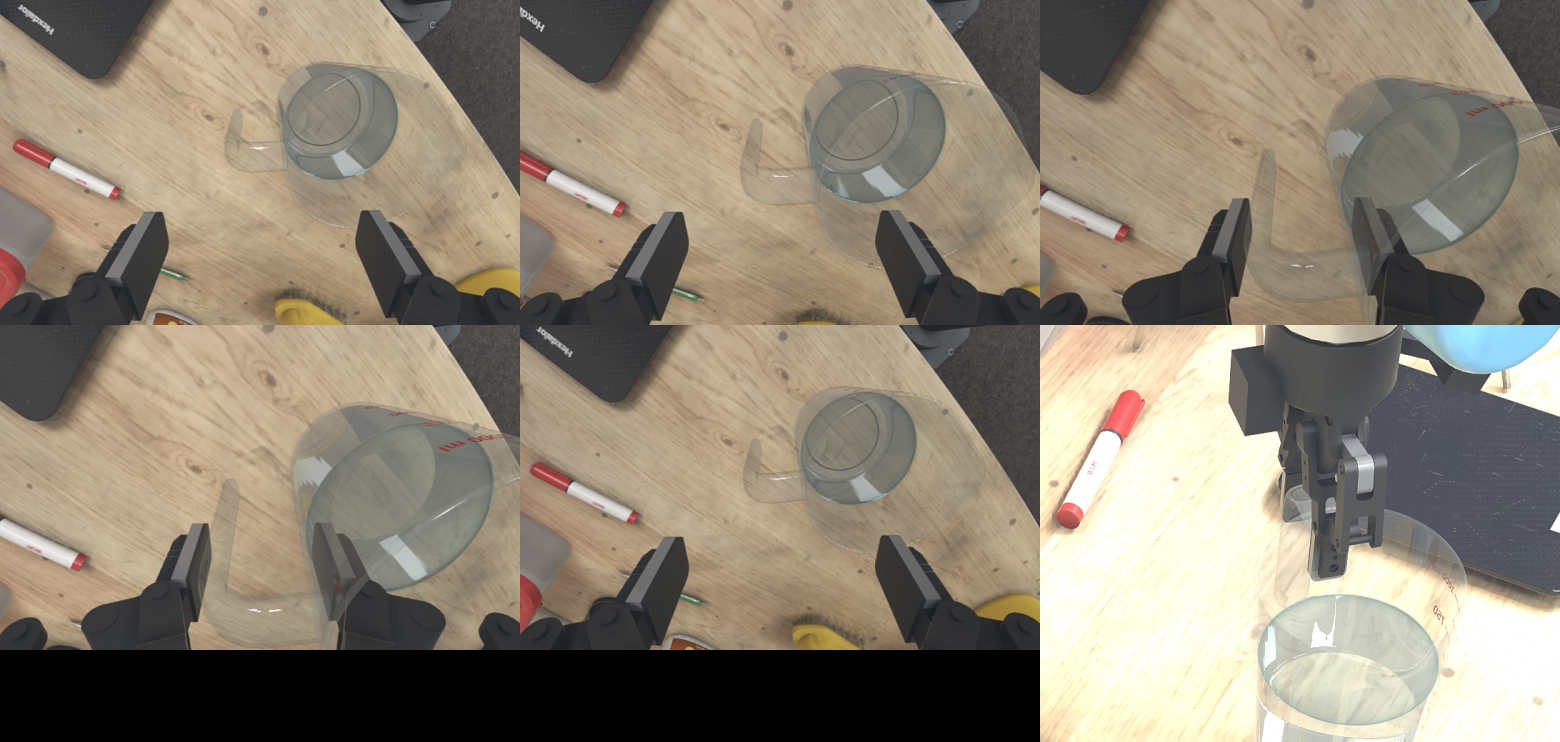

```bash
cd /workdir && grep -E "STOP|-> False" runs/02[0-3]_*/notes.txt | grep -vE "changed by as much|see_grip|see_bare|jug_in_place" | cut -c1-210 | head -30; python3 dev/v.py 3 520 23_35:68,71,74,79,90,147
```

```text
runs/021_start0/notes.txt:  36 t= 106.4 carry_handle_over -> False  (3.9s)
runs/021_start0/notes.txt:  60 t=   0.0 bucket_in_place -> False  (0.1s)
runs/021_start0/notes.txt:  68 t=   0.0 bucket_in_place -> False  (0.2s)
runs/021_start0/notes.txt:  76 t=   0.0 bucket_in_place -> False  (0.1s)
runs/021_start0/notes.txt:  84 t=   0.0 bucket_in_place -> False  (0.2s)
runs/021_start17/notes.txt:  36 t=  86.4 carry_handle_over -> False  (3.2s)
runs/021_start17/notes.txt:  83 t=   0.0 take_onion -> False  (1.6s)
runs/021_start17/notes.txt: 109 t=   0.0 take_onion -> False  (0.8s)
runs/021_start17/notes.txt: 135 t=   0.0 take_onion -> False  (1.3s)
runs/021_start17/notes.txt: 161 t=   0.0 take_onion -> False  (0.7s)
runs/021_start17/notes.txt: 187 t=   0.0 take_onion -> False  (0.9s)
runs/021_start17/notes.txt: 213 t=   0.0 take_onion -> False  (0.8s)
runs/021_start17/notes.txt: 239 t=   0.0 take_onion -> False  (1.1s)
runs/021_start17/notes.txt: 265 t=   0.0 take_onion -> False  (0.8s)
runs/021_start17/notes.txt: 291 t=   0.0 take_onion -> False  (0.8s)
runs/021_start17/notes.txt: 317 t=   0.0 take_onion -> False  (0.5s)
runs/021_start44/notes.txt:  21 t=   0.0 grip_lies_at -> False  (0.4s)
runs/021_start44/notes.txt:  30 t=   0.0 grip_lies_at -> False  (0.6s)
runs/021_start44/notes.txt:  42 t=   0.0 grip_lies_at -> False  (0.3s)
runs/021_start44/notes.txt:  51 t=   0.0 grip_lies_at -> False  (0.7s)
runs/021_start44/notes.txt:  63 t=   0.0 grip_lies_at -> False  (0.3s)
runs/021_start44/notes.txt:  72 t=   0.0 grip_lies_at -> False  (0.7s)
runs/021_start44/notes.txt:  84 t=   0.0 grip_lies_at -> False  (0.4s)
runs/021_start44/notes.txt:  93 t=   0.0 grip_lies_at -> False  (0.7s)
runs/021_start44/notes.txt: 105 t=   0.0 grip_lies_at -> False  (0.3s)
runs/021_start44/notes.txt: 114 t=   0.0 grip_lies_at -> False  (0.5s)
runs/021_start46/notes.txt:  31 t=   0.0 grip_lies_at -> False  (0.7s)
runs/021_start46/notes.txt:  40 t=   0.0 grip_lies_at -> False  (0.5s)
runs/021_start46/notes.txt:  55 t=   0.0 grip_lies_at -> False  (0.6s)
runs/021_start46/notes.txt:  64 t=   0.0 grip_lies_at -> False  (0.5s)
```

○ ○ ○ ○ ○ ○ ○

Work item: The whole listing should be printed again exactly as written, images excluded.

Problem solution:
```bash
cd /workdir && grep -E "STOP|-> False" runs/02[0-3]_*/notes.txt | grep -vE "changed by as much|see_grip|see_bare|jug_in_place" | cut -c1-210 | head -30; python3 dev/v.py 3 520 23_35:68,71,74,79,90,147
```

```text
runs/021_start0/notes.txt:  36 t= 106.4 carry_handle_over -> False  (3.9s)
runs/021_start0/notes.txt:  60 t=   0.0 bucket_in_place -> False  (0.1s)
runs/021_start0/notes.txt:  68 t=   0.0 bucket_in_place -> False  (0.2s)
runs/021_start0/notes.txt:  76 t=   0.0 bucket_in_place -> False  (0.1s)
runs/021_start0/notes.txt:  84 t=   0.0 bucket_in_place -> False  (0.2s)
runs/021_start17/notes.txt:  36 t=  86.4 carry_handle_over -> False  (3.2s)
runs/021_start17/notes.txt:  83 t=   0.0 take_onion -> False  (1.6s)
runs/021_start17/notes.txt: 109 t=   0.0 take_onion -> False  (0.8s)
runs/021_start17/notes.txt: 135 t=   0.0 take_onion -> False  (1.3s)
runs/021_start17/notes.txt: 161 t=   0.0 take_onion -> False  (0.7s)
runs/021_start17/notes.txt: 187 t=   0.0 take_onion -> False  (0.9s)
runs/021_start17/notes.txt: 213 t=   0.0 take_onion -> False  (0.8s)
runs/021_start17/notes.txt: 239 t=   0.0 take_onion -> False  (1.1s)
runs/021_start17/notes.txt: 265 t=   0.0 take_onion -> False  (0.8s)
runs/021_start17/notes.txt: 291 t=   0.0 take_onion -> False  (0.8s)
runs/021_start17/notes.txt: 317 t=   0.0 take_onion -> False  (0.5s)
runs/021_start44/notes.txt:  21 t=   0.0 grip_lies_at -> False  (0.4s)
runs/021_start44/notes.txt:  30 t=   0.0 grip_lies_at -> False  (0.6s)
runs/021_start44/notes.txt:  42 t=   0.0 grip_lies_at -> False  (0.3s)
runs/021_start44/notes.txt:  51 t=   0.0 grip_lies_at -> False  (0.7s)
runs/021_start44/notes.txt:  63 t=   0.0 grip_lies_at -> False  (0.3s)
runs/021_start44/notes.txt:  72 t=   0.0 grip_lies_at -> False  (0.7s)
runs/021_start44/notes.txt:  84 t=   0.0 grip_lies_at -> False  (0.4s)
runs/021_start44/notes.txt:  93 t=   0.0 grip_lies_at -> False  (0.7s)
runs/021_start44/notes.txt: 105 t=   0.0 grip_lies_at -> False  (0.3s)
runs/021_start44/notes.txt: 114 t=   0.0 grip_lies_at -> False  (0.5s)
runs/021_start46/notes.txt:  31 t=   0.0 grip_lies_at -> False  (0.7s)
runs/021_start46/notes.txt:  40 t=   0.0 grip_lies_at -> False  (0.5s)
runs/021_start46/notes.txt:  55 t=   0.0 grip_lies_at -> False  (0.6s)
runs/021_start46/notes.txt:  64 t=   0.0 grip_lies_at -> False  (0.5s)
```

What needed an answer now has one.